Jarod Hart

Faculty Profile

fm3269@wayne.edu

Research Description

My primary research interests in harmonic analysis are the continuity (or boundedness) properties of multilinear and multiparameter integral operators on function spaces. These two types of operators are of fundamental importance to harmonic analysis and its applications, particularly in complex analysis and partial differential equations. The general goal of my research is to prove necessary and sufficient conditions for integral operators to be continuous between normed (or quasi-normed) function spaces, and apply them to boundary value problems related to analytic function.

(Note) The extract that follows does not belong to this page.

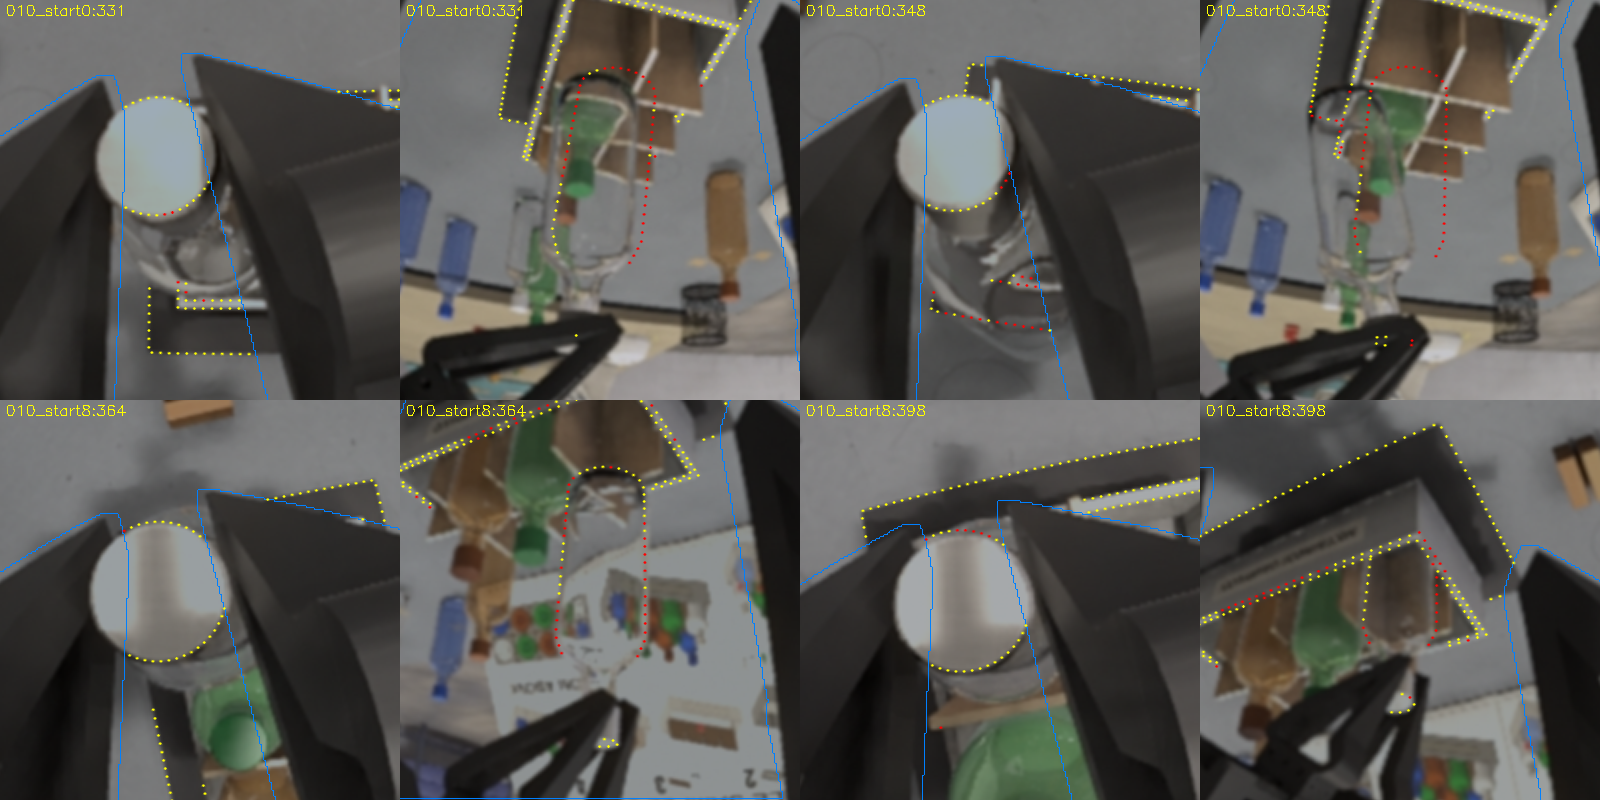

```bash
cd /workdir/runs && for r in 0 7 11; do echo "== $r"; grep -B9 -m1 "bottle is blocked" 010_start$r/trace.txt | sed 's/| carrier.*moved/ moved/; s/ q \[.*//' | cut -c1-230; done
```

The integral operators I focus on are multilinear and multiparameter Calderon-Zygmund singular integral operators and Littlewood-Paley square function operators. The typical form of my results are in what are colloquially referred to as T1 and Tb theorems. Generally speaking, a T1 theorem is a necessary and sufficient result that characterizes continuity properties of an operator T on function spaces by testing the action of T on the function 1 (hence the name T1 theorem). Its relative - the Tb theorem - gives an analogous characterization by testing the operator T on a certain type of perturbation function b in place of 1 (hence the name Tb theorem). In practice, the crux of these results is that one can conclude the continuity behavior of an operator T acting on an infinite collection of functions by only testing its behavior on the constant function 1, or in the case of the Tb theorem, on the function b. The function spaces on which I typically consider these operators are Lebesgue spaces, Hardy spaces, and Sobolev spaces. These continuity properties for Calderon-Zygmund and Littlewood-Paley operators are important in harmonic analysis for developing a complete theory to describe integral operators and their properties, which include aspects of frequency decompositions, properties of averaging operators, and many other principles in analysis. This theory in turn is a powerful analysis tool in many areas of mathematics.